It is not easy to study poverty in Boston. But take a little inland town, which few persons migrate into, you will find the miserable families have commonly been so, for a hundred years; that many of them are descended from the "servants," or white slaves, brought here by our fathers; that such as fall from the comfortable classes, are commonly made miserable by their own fault, sometimes by idleness, which is certainly a sin, for any man who will not work, and persists in living, eats the bread of some other man, either begged or stolen--but chiefly by intemperance. Three fourths of the poverty of this character, is to be attributed to this cause.

Now there is a tendency in poverty to drive the ablest men to work, and so get rid of the poverty, and this I take it is the providential design thereof. Poverty, like an armed man, stalks in the rear of the social march, huge and haggard, and gaunt and grim, to scare the lazy, to goad the idle with his sword, to trample and slay the obstinate sluggard. But he treads also the feeble under his feet, for no fault of theirs, only for the misfortune of being born in the rear of society. But in poverty there is also a tendency to intimidate, to enfeeble, to benumb. The poverty of the strong man compels him to toil; but with the weak, the destruction of the poor is his poverty. An active man is awakened from his sleep by the cold; he arises and seeks more covering; the indolent, or the feeble, shiver on till morning, benumbed and enfeebled by the cold. So weakness begets weakness; poverty, poverty; intemperance, intemperance; crime, crime.

Every thing is against the poor man; he pays the dearest tax, the highest rent for his house, the dearest price for all he eats or wears. The poor cannot watch their opportunity, and take advantage of the markets, as other men. They have the most numerous temptations to intemperance and crime; they have the poorest safeguards from these evils. If the chief value of wealth, as a rich man tells us, be this--that "it renders its owner independent of others," then on what shall the poor men lean, neglected and despised by others, looked on as loathsome, and held in contempt, shut out even from the sermons and the prayers of respectable men? It is no marvel if they cease to respect themselves.

The poor are the most obnoxious to disease; their children are not only most numerous, but most unhealthy. More than half of the children of that class, perish at the age of five. Amongst the poor, infectious diseases rage with frightful violence. The mortality in that class is amazing. If things are to continue as now, I thank God it is so. If Death is their only guardian, he is at least powerful, and does not scorn his work.
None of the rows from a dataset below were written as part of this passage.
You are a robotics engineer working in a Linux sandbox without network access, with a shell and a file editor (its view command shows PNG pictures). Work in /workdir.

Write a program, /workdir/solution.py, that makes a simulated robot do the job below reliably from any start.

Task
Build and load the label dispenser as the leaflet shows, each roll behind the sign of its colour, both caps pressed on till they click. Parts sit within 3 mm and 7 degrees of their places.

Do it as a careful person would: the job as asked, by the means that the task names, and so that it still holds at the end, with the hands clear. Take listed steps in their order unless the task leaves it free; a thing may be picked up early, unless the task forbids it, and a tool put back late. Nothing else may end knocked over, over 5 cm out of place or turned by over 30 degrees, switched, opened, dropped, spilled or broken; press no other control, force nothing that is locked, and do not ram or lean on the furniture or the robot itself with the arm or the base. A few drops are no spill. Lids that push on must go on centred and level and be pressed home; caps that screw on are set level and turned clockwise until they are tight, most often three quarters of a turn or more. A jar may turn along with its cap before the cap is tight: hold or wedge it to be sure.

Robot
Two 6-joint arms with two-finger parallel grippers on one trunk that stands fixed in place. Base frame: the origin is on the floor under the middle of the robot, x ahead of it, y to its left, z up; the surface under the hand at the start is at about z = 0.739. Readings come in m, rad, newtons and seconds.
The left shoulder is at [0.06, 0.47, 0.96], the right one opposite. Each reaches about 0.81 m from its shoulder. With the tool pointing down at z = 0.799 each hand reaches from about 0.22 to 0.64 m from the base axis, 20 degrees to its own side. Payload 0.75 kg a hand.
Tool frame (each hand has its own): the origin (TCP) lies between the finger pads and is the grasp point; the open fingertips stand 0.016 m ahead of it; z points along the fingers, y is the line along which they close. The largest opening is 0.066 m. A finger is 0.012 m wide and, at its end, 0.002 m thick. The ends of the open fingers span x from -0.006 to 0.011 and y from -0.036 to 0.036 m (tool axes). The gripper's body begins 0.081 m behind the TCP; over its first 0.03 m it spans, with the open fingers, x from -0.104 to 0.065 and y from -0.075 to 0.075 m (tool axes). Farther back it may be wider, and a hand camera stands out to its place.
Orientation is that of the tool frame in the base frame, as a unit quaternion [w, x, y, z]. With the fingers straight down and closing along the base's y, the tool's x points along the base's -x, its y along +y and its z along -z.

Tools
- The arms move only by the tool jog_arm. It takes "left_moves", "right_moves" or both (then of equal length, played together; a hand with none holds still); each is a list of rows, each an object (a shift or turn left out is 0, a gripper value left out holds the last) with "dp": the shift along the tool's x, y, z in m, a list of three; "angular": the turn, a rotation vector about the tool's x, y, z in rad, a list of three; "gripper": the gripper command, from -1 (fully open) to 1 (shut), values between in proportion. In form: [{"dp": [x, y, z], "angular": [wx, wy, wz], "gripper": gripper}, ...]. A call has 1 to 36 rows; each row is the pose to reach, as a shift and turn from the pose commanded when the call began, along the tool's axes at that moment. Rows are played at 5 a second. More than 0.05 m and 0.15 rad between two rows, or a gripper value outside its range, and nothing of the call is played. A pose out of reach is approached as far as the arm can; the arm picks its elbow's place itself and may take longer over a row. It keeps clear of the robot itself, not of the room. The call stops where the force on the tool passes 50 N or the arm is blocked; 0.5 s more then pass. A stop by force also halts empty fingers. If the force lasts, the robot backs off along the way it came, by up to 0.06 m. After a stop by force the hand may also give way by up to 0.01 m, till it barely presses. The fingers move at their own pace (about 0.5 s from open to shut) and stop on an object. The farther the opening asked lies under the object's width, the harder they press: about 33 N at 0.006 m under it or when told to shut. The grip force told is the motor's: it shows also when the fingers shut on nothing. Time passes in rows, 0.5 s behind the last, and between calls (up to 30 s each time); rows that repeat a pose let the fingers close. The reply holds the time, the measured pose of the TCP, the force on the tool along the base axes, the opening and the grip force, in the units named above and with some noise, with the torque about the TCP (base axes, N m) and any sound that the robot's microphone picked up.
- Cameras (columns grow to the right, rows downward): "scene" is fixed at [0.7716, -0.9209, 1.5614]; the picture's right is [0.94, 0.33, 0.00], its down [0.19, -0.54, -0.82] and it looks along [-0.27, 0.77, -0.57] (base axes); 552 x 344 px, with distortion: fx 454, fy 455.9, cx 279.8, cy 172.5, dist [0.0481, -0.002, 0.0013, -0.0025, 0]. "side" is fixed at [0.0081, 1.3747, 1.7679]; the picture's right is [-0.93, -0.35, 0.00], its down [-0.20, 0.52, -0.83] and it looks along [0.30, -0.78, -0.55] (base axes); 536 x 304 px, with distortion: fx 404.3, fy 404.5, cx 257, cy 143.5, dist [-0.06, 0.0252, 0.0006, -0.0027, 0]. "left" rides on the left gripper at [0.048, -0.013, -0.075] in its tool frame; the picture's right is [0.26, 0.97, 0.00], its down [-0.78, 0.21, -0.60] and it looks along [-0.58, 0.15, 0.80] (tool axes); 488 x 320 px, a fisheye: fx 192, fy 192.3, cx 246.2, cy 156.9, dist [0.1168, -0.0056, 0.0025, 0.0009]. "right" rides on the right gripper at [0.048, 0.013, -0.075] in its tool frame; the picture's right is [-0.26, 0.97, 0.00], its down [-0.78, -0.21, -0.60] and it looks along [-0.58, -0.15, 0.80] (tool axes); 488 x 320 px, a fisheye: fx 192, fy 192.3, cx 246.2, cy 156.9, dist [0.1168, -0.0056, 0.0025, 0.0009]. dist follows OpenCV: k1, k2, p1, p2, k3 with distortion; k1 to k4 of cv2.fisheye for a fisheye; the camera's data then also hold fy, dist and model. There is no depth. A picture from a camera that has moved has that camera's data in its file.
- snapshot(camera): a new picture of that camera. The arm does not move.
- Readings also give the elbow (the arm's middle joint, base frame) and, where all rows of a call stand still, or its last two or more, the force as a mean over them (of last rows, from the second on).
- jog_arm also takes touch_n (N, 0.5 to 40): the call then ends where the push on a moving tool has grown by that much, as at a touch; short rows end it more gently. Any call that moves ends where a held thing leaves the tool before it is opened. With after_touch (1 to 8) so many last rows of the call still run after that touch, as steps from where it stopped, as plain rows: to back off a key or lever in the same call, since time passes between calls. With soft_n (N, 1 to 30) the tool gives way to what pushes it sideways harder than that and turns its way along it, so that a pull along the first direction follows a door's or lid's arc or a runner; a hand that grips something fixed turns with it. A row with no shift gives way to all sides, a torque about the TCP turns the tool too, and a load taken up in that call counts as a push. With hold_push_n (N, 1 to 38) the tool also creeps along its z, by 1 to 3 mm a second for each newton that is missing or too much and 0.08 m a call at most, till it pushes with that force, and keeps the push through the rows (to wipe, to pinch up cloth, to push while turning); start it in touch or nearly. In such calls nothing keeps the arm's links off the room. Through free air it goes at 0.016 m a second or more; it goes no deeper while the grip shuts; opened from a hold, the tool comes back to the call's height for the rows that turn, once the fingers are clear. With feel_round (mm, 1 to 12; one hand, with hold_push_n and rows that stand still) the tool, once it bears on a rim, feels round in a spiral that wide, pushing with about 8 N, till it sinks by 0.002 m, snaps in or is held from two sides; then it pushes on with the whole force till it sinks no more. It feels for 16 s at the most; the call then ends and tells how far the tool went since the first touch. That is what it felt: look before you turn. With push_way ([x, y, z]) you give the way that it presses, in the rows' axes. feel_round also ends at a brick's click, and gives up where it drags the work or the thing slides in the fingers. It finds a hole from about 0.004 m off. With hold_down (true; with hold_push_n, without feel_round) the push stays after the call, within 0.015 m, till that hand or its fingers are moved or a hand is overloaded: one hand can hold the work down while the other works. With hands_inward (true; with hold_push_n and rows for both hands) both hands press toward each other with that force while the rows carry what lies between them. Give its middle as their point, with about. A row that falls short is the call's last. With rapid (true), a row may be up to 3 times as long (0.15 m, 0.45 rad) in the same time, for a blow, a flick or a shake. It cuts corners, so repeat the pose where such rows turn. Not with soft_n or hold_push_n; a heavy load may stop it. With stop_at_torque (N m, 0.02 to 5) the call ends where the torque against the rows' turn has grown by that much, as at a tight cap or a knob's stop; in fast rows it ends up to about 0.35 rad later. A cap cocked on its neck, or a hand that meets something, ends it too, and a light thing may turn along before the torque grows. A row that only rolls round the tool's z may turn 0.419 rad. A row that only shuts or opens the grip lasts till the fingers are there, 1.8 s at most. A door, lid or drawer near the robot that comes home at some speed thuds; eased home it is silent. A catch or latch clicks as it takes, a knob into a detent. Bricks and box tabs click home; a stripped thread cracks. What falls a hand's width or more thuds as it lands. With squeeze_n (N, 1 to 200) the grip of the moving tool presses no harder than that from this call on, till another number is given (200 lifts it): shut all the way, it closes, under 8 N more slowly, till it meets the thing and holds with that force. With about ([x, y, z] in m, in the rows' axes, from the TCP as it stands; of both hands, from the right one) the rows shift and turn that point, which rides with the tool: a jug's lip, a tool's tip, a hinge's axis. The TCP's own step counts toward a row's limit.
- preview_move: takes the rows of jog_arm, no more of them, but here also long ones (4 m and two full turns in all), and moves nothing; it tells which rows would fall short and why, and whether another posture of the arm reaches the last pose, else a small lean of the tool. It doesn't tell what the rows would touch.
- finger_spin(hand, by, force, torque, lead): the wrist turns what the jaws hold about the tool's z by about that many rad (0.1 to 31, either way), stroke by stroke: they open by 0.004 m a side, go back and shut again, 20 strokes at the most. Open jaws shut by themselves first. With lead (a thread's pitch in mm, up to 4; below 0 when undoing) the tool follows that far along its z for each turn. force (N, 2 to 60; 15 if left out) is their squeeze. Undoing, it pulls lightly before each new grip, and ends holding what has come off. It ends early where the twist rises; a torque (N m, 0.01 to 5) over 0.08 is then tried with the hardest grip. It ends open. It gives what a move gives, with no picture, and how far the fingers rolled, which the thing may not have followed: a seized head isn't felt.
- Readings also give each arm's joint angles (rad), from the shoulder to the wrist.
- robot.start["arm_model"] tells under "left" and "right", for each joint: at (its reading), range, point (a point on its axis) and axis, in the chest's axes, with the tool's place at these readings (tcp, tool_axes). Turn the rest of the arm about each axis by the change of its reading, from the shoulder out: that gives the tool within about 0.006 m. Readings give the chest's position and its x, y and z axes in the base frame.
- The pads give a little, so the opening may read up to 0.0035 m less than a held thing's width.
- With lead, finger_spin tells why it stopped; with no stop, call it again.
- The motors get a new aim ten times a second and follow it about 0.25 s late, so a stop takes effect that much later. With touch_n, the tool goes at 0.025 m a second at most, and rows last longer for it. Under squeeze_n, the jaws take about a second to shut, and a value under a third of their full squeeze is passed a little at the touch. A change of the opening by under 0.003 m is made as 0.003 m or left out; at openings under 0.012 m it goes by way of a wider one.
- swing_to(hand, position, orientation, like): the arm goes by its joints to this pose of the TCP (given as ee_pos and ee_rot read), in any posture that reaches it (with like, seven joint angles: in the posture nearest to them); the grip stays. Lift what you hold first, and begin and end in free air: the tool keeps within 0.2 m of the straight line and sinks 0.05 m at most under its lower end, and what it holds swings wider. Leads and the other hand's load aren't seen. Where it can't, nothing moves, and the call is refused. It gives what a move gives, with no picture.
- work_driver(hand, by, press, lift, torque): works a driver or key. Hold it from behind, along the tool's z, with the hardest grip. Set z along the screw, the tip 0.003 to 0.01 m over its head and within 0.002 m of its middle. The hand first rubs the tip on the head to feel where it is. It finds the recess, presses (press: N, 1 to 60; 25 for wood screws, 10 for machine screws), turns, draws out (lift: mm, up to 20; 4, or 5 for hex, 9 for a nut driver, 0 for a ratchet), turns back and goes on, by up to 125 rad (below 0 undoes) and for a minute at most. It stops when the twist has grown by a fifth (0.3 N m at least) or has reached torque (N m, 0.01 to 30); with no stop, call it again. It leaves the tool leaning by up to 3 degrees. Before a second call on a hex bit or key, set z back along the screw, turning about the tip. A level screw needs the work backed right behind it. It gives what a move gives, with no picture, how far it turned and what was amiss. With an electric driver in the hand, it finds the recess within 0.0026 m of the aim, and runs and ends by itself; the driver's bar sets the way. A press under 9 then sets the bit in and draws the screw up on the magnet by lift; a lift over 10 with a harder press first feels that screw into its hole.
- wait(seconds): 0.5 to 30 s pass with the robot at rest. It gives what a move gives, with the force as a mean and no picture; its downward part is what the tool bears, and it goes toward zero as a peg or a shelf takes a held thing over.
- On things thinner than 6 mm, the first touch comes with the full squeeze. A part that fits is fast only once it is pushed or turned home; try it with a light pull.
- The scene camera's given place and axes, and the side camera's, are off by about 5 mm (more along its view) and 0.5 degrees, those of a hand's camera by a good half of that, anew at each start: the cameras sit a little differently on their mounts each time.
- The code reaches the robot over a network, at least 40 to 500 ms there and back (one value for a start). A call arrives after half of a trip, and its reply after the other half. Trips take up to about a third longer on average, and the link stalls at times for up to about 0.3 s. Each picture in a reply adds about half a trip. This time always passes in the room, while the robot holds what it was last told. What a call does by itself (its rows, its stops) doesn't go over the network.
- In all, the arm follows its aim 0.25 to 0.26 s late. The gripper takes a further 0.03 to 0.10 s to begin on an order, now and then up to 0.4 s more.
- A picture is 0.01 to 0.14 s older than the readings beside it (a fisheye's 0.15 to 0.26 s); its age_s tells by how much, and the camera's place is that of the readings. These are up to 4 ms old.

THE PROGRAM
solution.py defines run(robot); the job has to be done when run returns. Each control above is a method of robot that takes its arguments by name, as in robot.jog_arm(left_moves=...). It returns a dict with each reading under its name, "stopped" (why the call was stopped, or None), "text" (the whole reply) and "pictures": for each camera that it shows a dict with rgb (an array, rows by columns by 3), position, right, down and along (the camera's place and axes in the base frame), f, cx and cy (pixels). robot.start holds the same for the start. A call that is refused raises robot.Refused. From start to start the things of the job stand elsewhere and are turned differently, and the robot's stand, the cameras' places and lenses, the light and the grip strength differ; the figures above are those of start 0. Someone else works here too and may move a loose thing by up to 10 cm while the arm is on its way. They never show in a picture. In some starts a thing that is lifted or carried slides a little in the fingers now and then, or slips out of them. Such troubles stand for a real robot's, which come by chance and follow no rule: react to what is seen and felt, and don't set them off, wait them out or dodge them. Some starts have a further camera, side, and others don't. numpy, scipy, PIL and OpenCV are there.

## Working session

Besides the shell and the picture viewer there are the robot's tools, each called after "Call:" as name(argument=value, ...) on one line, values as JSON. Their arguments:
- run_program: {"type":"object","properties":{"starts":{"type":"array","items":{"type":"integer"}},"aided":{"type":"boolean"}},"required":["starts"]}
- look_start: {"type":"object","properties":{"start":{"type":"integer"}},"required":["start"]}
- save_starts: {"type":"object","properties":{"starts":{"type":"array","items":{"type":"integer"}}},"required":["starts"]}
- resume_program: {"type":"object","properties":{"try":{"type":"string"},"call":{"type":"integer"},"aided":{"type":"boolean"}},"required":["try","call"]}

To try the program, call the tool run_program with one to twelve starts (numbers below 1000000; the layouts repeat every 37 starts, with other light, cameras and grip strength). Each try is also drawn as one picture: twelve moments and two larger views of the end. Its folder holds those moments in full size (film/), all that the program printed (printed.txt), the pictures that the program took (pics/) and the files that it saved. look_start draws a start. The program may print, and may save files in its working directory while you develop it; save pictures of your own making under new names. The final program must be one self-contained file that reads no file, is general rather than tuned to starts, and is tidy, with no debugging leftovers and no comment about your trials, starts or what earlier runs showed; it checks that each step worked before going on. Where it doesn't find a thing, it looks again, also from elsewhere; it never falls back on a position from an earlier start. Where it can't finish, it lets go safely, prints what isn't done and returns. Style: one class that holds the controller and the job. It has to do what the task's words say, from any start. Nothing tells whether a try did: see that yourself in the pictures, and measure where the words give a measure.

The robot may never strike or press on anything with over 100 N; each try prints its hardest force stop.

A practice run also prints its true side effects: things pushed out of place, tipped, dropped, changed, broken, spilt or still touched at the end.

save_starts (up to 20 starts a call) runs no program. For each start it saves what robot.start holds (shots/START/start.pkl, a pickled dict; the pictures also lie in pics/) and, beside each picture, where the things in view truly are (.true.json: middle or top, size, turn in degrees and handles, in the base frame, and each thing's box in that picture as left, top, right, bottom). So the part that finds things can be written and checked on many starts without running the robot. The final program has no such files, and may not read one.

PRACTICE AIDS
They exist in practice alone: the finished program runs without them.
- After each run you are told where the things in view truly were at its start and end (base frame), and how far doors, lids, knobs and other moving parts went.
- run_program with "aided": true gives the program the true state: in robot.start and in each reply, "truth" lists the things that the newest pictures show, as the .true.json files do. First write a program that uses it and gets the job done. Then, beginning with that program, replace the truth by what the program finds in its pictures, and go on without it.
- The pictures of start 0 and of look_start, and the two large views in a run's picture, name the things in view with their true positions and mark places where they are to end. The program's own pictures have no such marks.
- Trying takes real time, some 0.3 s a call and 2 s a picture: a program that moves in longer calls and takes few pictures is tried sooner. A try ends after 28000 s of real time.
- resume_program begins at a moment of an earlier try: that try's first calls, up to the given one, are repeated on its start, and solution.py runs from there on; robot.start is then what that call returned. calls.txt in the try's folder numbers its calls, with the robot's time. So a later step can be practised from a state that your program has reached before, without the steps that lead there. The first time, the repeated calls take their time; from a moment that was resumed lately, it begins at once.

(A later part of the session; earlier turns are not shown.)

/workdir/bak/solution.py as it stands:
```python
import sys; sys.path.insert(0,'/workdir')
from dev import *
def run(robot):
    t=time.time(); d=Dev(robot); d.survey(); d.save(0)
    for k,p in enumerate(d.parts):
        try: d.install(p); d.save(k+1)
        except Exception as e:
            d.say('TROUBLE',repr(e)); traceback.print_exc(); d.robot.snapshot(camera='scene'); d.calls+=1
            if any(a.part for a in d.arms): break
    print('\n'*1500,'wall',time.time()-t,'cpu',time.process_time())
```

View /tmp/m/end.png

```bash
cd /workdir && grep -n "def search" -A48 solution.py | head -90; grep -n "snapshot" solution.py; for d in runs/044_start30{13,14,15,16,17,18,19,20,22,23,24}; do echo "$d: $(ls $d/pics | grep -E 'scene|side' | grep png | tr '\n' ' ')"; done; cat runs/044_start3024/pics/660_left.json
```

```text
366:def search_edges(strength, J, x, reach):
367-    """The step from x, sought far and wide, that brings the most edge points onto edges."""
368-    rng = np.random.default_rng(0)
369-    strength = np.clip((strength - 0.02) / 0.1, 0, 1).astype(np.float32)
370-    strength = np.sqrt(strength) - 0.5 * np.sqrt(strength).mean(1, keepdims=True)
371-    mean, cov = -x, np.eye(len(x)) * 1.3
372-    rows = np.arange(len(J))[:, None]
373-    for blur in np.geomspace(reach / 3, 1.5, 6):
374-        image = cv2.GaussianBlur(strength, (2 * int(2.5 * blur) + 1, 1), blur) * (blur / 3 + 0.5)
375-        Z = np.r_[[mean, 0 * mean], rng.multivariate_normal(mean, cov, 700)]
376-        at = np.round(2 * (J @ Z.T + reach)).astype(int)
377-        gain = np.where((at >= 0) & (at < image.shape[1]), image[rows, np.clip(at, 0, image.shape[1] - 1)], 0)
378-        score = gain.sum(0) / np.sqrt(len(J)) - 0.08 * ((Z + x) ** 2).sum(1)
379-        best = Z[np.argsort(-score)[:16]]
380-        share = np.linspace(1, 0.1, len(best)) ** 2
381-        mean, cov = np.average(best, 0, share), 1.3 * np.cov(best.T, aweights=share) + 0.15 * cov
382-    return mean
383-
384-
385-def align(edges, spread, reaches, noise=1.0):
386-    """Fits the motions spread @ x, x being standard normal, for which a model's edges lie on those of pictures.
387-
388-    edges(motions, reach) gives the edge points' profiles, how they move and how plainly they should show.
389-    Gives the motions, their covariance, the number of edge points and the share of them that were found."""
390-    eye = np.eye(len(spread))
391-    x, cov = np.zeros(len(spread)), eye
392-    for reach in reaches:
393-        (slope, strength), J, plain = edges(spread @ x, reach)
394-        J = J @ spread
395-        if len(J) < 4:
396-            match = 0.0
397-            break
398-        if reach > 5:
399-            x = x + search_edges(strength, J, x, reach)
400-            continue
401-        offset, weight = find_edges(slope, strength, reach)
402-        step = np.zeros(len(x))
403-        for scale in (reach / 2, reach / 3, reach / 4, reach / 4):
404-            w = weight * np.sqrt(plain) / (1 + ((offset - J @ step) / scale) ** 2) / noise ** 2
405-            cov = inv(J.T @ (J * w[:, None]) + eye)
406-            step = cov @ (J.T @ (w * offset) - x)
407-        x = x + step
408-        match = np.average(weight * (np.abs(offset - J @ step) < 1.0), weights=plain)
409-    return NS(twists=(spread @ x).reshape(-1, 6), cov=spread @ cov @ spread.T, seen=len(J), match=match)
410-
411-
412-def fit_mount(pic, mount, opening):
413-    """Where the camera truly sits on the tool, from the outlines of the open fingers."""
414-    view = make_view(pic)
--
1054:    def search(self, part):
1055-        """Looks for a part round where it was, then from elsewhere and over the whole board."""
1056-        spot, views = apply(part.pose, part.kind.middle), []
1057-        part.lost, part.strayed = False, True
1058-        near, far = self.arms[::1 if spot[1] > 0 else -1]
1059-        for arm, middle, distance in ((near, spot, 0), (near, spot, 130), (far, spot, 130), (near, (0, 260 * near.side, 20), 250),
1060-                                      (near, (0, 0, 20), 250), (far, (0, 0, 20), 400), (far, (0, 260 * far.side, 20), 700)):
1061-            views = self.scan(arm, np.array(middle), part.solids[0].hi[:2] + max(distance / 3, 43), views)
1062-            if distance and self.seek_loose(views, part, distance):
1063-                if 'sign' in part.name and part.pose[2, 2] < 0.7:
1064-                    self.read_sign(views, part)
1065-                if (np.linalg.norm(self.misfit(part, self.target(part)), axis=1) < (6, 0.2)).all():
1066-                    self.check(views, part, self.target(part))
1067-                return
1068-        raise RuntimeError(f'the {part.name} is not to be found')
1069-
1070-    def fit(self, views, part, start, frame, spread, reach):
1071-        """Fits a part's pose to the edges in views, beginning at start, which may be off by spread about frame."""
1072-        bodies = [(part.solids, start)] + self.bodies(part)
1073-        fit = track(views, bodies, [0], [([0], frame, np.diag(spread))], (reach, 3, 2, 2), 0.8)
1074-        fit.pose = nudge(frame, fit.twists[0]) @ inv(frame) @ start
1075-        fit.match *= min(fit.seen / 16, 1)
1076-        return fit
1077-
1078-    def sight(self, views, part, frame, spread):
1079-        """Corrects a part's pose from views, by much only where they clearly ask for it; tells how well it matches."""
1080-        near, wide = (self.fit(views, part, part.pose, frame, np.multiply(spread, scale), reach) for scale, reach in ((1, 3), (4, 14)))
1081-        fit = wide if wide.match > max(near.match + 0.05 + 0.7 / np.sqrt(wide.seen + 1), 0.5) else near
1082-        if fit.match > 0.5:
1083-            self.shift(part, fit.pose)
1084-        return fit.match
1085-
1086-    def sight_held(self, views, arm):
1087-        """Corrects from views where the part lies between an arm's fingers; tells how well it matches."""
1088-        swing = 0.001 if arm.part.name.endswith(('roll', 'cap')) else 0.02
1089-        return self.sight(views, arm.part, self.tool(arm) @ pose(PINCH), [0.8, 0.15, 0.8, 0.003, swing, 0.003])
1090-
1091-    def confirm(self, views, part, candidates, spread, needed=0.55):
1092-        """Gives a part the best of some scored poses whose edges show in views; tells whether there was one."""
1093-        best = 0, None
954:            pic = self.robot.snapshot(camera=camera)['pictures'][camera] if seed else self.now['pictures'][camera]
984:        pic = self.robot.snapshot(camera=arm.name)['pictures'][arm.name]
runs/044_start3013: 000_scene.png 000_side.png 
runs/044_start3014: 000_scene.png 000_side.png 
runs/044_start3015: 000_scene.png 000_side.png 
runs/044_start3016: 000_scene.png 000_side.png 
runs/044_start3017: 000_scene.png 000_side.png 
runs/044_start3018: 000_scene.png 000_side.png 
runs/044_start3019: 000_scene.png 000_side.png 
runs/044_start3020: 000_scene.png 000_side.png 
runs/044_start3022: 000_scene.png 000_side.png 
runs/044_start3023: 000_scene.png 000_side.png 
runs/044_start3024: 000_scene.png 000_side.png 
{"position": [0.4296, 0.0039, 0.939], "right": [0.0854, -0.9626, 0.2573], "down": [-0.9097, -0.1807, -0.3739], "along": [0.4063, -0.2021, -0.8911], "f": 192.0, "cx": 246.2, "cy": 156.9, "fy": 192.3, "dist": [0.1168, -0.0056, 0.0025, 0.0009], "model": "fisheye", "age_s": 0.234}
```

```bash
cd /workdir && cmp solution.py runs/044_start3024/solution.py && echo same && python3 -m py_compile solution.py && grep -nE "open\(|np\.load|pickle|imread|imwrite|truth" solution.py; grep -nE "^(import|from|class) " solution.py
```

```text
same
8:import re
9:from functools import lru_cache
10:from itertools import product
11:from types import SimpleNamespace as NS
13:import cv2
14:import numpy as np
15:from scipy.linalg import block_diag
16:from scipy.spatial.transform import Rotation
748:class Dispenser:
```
In addition to the poor, whom these causes have made and kept in poverty, the needy of other lands flock hither. The nobility of old England, so zealous in pursuing their game, in keeping their entails unbroken, and primogeniture safe, have sent their beggary to New England, to be supported by the crumbs that fall from our table. So, in the same New England city, the extremes of society are brought together. Here is health, elegance, cultivation, sobriety, decency, refinement--I wish there was more of it; there is poverty, ignorance, drunkenness, violence, crime, in most odious forms--starvation! We have our St. Giles's and St. James's; our nobility, not a whit less noble than the noblest of other lands, and our beggars, both in a Christian city. Amid the needy population, Misery and Death have found their parish. Who shall dare stop his ears, when they preach their awful denunciation of want and woe?

Good men ask, What shall we do? Foreign poverty has had this good effect; it has shamed or frightened the American beggar into industry and thrift.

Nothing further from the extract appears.